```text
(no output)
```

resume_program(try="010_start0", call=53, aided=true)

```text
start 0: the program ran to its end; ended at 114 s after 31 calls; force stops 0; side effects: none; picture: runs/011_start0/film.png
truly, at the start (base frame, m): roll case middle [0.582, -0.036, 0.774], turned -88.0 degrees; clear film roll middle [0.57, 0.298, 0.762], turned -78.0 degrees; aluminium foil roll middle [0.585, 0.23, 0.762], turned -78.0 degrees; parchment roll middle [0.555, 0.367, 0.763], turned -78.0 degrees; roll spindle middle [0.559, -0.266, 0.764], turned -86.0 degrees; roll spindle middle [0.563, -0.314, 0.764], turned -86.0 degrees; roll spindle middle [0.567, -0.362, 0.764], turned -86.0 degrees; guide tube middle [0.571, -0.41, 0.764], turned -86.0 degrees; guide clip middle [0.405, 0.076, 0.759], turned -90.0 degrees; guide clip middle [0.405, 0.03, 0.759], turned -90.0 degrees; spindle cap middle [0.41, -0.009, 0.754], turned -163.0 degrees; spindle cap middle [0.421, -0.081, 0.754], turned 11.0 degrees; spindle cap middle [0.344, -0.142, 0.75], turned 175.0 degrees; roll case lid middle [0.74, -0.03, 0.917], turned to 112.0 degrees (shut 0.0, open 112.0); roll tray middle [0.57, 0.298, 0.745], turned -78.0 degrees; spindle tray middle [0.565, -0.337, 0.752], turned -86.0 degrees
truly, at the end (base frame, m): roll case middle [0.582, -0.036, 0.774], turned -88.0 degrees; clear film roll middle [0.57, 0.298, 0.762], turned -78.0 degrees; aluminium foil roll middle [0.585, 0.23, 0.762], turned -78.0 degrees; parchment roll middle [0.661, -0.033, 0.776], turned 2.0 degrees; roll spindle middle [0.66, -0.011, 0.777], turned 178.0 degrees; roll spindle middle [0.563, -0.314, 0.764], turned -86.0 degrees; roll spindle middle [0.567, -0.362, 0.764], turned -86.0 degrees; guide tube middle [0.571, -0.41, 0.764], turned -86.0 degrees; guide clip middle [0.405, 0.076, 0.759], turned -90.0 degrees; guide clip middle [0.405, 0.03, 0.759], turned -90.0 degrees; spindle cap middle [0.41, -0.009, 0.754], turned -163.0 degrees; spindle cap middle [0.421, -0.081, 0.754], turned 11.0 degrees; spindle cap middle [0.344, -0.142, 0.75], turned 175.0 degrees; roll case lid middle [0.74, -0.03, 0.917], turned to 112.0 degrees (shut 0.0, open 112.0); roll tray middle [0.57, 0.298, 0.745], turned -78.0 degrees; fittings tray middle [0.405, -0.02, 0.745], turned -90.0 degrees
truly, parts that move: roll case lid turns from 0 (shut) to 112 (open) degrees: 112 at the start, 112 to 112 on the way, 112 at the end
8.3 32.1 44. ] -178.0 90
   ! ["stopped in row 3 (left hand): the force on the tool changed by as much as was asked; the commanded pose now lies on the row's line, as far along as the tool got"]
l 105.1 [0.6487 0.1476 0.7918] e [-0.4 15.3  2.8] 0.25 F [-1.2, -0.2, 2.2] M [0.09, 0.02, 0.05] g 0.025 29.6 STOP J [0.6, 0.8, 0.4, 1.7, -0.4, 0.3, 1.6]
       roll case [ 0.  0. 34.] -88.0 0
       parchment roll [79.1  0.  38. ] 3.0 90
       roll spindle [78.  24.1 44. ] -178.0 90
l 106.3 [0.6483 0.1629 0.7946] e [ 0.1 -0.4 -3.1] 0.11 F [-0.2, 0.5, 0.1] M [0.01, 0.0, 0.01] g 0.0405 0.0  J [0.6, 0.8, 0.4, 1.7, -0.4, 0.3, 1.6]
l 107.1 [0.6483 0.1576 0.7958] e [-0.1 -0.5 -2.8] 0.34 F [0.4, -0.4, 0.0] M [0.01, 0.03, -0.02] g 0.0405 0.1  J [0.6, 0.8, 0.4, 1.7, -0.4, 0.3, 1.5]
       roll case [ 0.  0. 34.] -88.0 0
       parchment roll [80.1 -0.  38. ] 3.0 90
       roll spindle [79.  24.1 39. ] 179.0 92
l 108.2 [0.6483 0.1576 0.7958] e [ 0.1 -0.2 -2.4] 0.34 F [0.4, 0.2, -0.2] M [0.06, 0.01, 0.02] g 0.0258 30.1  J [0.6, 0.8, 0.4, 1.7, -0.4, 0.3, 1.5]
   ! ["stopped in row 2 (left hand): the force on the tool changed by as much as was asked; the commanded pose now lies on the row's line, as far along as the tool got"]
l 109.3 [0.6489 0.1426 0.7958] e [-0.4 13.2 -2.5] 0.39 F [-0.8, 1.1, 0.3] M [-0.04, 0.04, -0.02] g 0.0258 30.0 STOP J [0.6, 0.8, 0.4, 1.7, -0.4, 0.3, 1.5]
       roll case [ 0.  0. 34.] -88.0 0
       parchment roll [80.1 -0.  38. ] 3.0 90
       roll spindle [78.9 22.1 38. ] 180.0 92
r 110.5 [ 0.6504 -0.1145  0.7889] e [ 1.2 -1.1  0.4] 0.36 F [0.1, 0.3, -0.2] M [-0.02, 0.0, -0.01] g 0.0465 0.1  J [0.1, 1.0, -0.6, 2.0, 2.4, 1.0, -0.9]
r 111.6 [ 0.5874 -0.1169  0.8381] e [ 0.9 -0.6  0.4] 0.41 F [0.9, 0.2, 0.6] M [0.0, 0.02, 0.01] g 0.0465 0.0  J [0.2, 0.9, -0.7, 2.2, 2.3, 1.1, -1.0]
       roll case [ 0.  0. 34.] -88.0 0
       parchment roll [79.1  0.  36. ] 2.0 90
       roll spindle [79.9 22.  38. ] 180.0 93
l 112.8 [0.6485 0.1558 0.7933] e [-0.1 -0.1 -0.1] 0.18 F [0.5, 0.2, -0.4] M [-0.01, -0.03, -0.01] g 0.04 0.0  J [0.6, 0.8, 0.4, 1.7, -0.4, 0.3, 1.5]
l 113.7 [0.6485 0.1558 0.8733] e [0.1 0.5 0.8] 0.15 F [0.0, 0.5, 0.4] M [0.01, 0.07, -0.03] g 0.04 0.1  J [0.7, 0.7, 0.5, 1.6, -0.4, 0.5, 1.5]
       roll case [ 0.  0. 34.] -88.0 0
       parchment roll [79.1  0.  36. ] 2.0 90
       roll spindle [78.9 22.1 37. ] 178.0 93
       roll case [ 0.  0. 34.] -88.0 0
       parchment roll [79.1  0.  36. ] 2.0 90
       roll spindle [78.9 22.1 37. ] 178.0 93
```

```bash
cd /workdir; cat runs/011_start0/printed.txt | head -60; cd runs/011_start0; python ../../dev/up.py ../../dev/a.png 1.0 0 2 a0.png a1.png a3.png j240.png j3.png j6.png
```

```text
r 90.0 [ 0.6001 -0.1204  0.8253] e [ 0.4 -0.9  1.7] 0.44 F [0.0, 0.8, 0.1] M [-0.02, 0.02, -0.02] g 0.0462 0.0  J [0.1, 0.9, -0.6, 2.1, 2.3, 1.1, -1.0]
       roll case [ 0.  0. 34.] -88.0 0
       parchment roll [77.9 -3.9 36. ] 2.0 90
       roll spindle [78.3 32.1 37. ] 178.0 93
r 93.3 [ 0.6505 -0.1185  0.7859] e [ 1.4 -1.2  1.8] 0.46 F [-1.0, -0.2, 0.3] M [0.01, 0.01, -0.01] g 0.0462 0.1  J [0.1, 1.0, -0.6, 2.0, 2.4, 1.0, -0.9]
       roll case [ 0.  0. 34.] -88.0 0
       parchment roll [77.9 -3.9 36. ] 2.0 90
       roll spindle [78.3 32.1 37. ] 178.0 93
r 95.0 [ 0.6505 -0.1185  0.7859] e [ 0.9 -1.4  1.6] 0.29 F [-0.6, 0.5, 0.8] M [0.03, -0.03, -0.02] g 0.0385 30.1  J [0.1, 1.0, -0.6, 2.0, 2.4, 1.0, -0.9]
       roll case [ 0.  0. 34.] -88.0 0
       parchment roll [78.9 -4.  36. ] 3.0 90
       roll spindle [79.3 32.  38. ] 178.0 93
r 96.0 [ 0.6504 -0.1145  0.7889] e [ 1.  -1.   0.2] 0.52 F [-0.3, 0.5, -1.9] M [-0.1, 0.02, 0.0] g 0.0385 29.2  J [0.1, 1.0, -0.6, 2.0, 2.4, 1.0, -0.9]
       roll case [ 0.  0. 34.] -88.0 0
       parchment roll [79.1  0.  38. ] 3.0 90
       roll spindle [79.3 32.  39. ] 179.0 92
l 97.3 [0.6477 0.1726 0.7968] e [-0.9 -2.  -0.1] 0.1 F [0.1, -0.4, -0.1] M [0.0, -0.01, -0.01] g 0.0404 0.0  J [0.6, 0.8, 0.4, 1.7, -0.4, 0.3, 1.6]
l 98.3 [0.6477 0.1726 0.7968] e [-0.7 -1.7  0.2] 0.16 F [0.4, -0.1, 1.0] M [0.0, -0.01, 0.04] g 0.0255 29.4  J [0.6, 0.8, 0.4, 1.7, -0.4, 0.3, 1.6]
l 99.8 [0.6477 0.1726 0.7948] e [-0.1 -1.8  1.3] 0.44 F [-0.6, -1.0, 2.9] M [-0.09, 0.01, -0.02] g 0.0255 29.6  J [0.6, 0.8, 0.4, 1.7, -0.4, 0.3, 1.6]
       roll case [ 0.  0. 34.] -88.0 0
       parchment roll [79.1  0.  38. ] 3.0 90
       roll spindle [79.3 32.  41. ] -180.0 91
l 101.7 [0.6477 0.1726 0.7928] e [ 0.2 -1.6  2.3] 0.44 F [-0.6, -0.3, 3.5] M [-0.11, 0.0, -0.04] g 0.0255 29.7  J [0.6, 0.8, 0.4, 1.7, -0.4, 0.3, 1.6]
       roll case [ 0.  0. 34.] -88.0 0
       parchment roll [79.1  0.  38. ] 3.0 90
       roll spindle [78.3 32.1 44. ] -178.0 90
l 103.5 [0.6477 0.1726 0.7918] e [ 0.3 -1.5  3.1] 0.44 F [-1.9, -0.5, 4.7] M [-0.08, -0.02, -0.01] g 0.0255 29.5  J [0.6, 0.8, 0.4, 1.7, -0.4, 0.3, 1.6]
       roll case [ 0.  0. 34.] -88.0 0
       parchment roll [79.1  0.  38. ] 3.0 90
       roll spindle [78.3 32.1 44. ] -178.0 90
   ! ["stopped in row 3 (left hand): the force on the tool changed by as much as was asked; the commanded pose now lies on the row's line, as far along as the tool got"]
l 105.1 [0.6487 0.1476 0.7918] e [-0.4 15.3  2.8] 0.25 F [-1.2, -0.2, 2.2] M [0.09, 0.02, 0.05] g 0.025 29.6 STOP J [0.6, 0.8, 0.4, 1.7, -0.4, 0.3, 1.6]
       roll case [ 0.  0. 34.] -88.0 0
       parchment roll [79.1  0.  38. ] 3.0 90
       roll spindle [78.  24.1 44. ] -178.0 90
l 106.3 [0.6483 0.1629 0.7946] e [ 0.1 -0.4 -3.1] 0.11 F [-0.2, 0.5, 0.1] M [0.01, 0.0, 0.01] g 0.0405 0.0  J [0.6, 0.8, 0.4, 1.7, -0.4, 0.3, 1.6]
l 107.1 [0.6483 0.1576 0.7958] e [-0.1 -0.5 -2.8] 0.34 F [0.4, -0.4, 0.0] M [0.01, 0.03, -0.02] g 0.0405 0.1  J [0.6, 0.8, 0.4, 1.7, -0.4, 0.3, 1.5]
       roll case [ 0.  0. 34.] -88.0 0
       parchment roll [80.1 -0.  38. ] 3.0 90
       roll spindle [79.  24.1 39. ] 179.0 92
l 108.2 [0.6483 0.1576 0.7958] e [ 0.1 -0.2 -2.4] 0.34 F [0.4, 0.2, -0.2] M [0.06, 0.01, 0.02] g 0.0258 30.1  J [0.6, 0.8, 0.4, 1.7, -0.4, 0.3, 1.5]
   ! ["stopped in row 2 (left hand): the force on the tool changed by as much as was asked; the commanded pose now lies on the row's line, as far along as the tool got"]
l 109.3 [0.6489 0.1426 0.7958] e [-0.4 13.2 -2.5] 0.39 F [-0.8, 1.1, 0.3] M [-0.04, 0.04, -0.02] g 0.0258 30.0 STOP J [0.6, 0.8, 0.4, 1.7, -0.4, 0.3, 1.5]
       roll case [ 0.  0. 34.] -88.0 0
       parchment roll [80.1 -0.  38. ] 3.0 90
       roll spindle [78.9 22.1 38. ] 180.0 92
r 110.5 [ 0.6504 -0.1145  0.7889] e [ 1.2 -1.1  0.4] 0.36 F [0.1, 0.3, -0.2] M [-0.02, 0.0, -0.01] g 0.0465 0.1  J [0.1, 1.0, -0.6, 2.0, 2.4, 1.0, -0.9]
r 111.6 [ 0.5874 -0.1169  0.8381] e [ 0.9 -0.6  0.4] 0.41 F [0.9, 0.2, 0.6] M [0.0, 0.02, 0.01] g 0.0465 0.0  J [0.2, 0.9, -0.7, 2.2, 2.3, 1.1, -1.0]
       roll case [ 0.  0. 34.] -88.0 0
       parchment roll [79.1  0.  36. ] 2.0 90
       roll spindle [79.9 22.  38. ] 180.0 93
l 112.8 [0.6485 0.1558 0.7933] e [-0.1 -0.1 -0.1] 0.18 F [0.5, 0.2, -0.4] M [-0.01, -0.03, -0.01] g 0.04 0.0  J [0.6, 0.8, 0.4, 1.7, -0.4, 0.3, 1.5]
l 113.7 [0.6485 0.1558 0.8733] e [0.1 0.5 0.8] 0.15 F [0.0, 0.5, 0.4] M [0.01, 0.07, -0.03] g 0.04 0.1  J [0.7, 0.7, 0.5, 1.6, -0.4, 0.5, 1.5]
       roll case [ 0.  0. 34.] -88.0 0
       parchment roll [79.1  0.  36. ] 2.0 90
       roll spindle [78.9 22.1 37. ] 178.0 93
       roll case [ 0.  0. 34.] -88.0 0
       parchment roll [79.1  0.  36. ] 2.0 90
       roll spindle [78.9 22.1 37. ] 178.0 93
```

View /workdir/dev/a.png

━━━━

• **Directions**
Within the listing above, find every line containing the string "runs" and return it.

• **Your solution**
start 0: the program ran to its end; ended at 114 s after 31 calls; force stops 0; side effects: none; picture: runs/011_start0/film.png
cd /workdir; cat runs/011_start0/printed.txt | head -60; cd runs/011_start0; python ../../dev/up.py ../../dev/a.png 1.0 0 2 a0.png a1.png a3.png j240.png j3.png j6.png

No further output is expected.